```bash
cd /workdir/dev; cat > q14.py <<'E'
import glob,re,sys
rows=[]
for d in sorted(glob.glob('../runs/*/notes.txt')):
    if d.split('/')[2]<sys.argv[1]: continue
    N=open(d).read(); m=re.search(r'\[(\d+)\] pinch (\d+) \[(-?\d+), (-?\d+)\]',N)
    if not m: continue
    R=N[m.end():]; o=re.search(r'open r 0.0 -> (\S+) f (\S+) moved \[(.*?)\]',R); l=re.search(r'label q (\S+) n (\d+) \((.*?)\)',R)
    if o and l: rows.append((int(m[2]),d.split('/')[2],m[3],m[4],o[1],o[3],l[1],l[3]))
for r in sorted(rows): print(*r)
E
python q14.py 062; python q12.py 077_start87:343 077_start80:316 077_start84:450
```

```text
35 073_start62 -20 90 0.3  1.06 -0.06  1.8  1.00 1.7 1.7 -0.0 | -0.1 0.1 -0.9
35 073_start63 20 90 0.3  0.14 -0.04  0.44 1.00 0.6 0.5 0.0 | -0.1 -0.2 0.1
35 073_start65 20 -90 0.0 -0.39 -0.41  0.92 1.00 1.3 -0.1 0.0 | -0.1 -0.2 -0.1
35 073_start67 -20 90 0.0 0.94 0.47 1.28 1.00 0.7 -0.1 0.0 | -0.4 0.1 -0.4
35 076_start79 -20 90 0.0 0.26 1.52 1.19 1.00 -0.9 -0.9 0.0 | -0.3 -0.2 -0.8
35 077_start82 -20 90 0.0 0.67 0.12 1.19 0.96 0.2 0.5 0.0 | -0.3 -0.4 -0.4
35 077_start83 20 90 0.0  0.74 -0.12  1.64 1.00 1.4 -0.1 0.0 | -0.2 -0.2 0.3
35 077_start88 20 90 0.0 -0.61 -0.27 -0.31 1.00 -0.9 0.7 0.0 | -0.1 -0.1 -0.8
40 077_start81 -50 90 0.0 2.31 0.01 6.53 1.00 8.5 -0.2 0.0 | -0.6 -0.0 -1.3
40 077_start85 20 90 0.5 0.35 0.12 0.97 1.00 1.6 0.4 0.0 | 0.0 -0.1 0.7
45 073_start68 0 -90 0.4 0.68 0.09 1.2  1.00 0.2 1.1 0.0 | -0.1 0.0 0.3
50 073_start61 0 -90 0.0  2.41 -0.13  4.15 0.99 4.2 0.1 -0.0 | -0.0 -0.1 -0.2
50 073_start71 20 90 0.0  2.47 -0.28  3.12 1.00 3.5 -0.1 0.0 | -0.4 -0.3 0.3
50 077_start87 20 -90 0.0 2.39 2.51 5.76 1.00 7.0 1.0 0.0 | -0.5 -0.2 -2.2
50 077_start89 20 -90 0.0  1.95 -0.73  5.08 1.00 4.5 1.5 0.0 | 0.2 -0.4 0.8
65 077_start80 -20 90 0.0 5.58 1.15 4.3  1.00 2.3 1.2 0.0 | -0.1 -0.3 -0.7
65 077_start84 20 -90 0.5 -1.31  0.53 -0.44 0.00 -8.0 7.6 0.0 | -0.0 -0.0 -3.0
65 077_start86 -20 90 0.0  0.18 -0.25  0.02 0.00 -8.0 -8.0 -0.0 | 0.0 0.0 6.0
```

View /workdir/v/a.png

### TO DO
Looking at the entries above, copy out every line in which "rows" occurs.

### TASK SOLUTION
rows=[]
    if o and l: rows.append((int(m[2]),d.split('/')[2],m[3],m[4],o[1],o[3],l[1],l[3]))
for r in sorted(rows): print(*r)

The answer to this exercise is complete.